Measureless Pleasure, Measureless Pain: Alicia Ostriker's Men
BY Daisy Fried
[I participated in the panel “A Celebration of Alicia Ostriker” at AWP last weekend. Here’s what I said:]
Preparing for this panel, I tried to think of how to sum up my relationship to Alicia Ostriker’s writing—and realized I can’t do it. The work is too various—and I’m a lousy summer-upper. But reading and rereading poem after poem, I was struck by how often men enter into them. I was struck by how complex and various these men are. And to make a hideously blanket statement without backing it up, which I may regret, I thought how relatively seldom men do seem to show up in women’s poems, and how when they do, they tend not to have a great deal of nuance. So I picked out three poems that show three different sides of Ostriker—three poems that have been important to me. All of them involve men.
My comments on these poems will necessarily be brief and incomplete. But I will say that in general her men fall into several categories: 1) family members (mostly husband and son, but especially husband), 2) men in the news or in history (Nixon, soldiers, William Lloyd Garrison), 3) other men in passing—cab drivers, students, workers—and, 4) giving the husband a run for his money, artists.

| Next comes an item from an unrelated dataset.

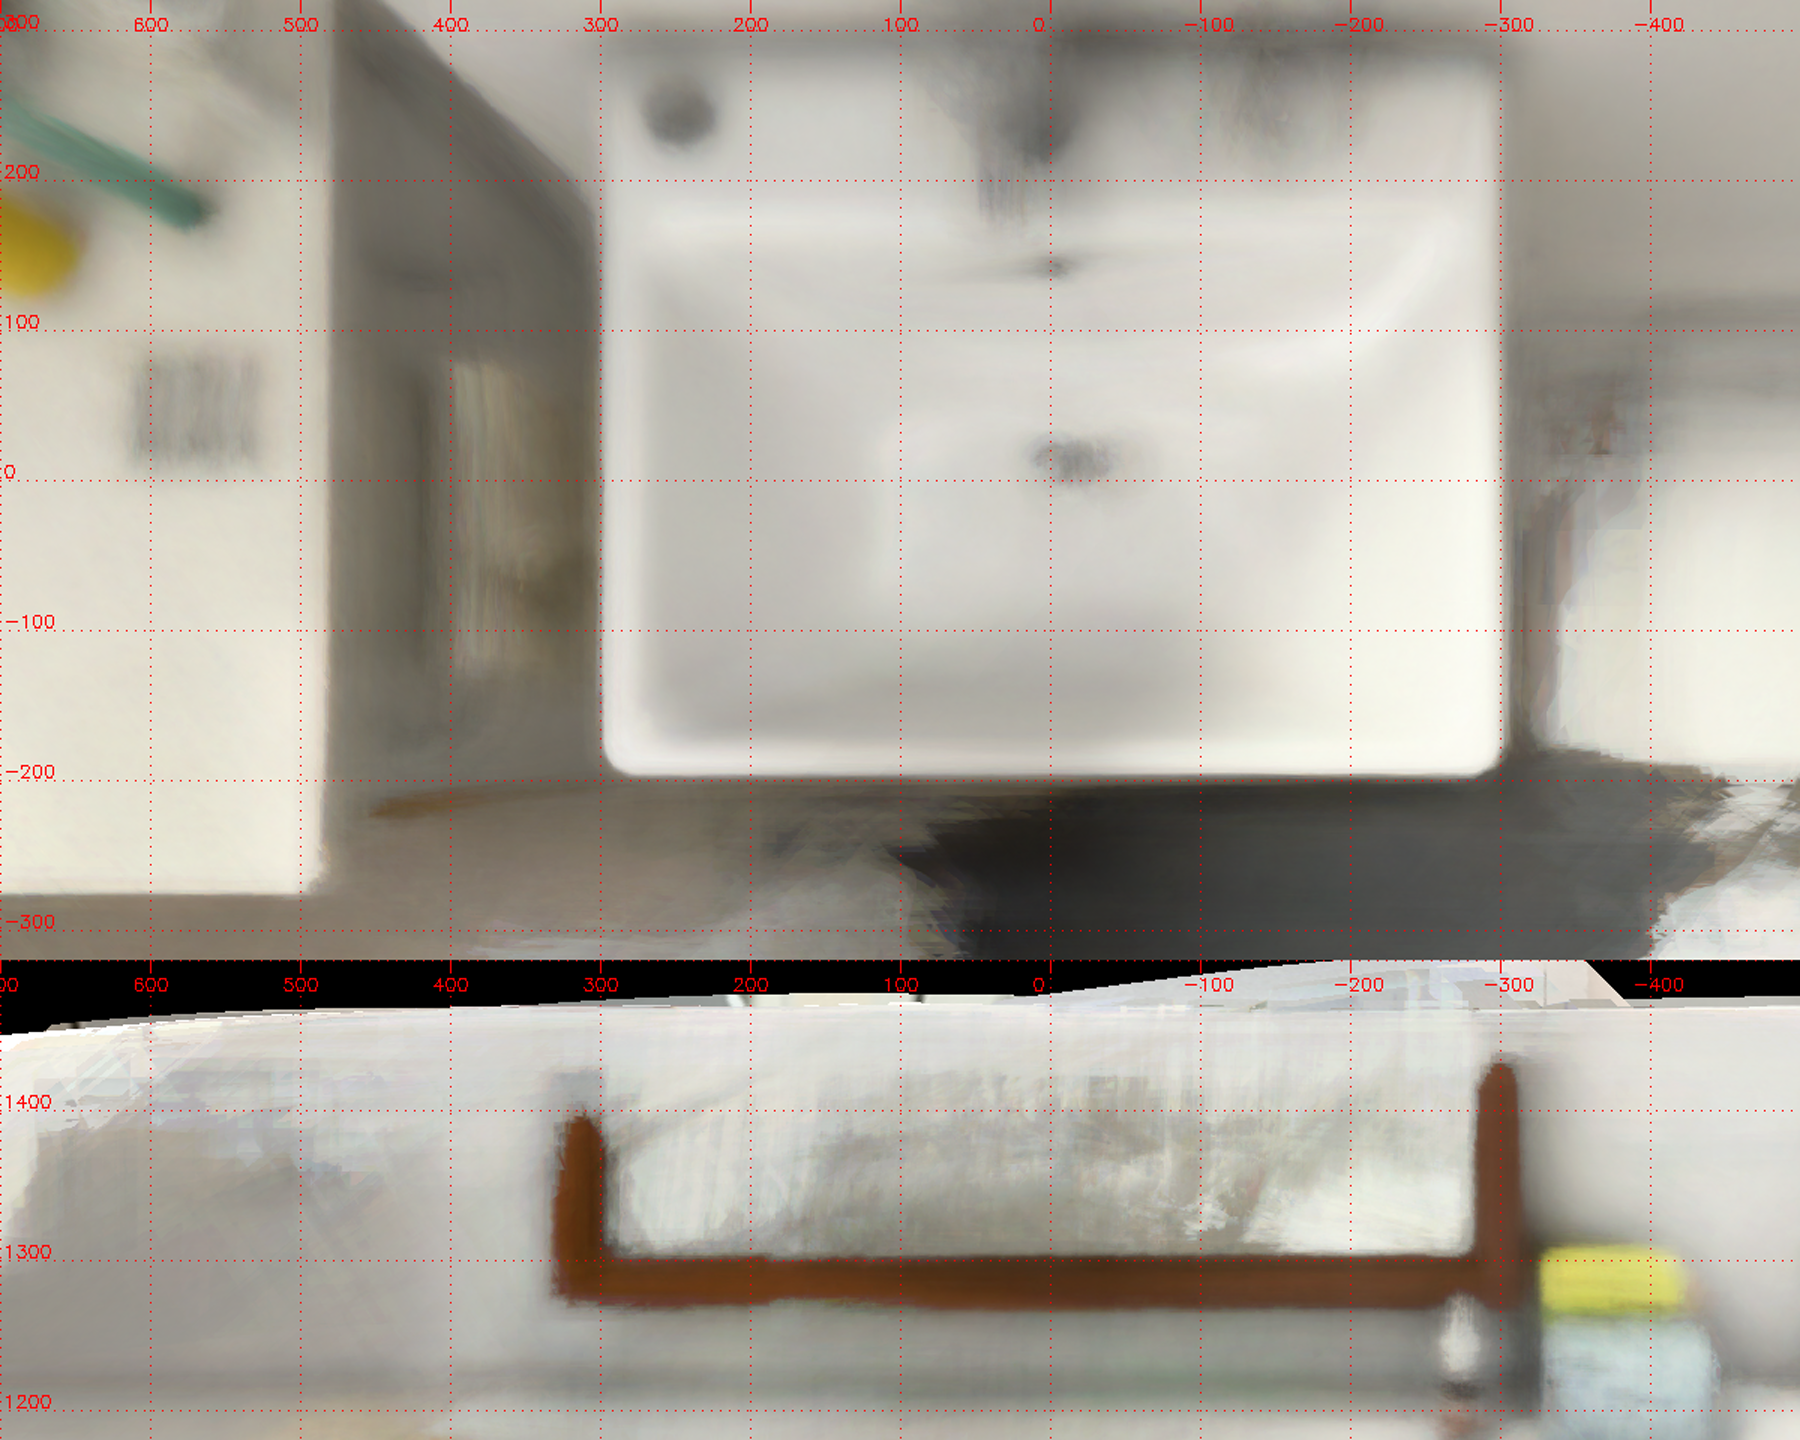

First, from her recent book No Heaven:
Crosstown
Back in New York I grab a taxi at Port Authority,
A young Jamaican guy, then a big Af-Am guy in
A monster silver SUV tries to cut him off but he dashes
Round in front like a fox and then can’t move
So we’re sitting in the traffic people leaning
On their horns all around us and the big guy comes
Out and starts threatening my driver—I’m just out
Of jail—So go back to jail. No love lost it happens
All the time, They think they are tough and we are
Nothing, we think they are worse than nothing.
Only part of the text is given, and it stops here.